Limitowana do 155 sztuk produkcja Astona Martina Rapide-E miała na celu pokazanie transformacji w marce. Jednocześnie model ten mógł przyciągnąć klientów, którzy poszukują efektownego auta elektrycznego. Tymczasem według nieoficjalnych informacji, które przekazał Autocar, projekt anulowano. Dlaczego? Trudno powiedzieć. Albo Williams wycofał się ze swojej części, albo Aston skupił na ważniejszym dla siebie projekcie, czyli modelu DBX.

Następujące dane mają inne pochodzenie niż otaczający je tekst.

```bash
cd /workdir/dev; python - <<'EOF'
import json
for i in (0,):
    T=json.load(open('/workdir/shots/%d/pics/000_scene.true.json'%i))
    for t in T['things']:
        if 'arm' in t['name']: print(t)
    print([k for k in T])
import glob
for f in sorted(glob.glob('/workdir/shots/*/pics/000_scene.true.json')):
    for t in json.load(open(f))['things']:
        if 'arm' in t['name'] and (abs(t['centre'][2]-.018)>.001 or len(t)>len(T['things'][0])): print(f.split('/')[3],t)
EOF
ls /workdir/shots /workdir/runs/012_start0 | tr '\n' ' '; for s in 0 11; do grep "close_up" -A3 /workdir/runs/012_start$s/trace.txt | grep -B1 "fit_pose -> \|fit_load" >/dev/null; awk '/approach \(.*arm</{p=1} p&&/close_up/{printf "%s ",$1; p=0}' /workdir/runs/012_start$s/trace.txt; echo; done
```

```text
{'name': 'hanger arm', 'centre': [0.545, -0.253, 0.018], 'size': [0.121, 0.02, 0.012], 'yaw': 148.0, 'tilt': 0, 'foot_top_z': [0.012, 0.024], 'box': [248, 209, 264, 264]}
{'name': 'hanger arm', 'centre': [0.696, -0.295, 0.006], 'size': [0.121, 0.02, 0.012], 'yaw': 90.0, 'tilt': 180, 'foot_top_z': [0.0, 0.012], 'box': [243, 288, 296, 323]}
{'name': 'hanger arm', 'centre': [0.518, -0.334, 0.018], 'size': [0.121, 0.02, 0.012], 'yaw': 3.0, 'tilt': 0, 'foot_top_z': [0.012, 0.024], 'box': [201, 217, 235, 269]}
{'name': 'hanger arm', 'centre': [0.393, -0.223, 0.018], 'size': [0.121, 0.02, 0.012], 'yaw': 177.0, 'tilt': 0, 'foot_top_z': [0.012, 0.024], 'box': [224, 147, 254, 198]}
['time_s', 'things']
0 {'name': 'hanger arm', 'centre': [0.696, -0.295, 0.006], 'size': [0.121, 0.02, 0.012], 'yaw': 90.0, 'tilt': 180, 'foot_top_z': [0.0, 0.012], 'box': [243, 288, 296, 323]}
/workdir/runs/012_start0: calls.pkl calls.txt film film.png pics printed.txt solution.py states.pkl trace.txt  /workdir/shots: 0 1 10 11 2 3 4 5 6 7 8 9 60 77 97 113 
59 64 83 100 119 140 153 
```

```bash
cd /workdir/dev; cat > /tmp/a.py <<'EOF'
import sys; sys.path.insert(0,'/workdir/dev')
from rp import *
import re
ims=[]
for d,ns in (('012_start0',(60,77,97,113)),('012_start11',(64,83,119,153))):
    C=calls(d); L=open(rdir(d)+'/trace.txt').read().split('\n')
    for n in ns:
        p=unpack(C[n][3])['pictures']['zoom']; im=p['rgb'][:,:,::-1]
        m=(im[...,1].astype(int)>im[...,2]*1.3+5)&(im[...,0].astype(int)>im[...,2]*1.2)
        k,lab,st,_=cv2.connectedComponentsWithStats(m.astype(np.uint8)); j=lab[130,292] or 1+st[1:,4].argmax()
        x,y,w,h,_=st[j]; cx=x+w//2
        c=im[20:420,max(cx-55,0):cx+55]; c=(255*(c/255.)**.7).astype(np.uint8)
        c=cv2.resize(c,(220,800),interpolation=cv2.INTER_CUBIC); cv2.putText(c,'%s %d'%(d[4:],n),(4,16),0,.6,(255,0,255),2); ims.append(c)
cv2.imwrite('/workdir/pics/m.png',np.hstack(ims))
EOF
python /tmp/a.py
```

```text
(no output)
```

Istnieje też szansa, że zainteresowanie tym autem było bardzo małe - na tyle, że raptem garstka samochodów została faktycznie sprzedana. Dużo łatwiej jest więc wybrać kilka lub kilkanaście numerów telefonów celem przekazania informacji o zamknięciu projektu.

To nie jest jedyne brytyjskie auto, które nie dotarło na rynek

W ubiegłym roku na rynek miał wjechać Range Rover SV Coupe, czyli unikalny projekt tej marki. Kosmiczna cena nie była barierą dla klientów, ale okazała się być problemem dla producenta. Koszty rozwoju tego projektu, starannie przygotowywanego przez kilka lat, okazały się tak ogromne, że jedyną sensowną decyzją było wstrzymanie całego przedsięwzięcia.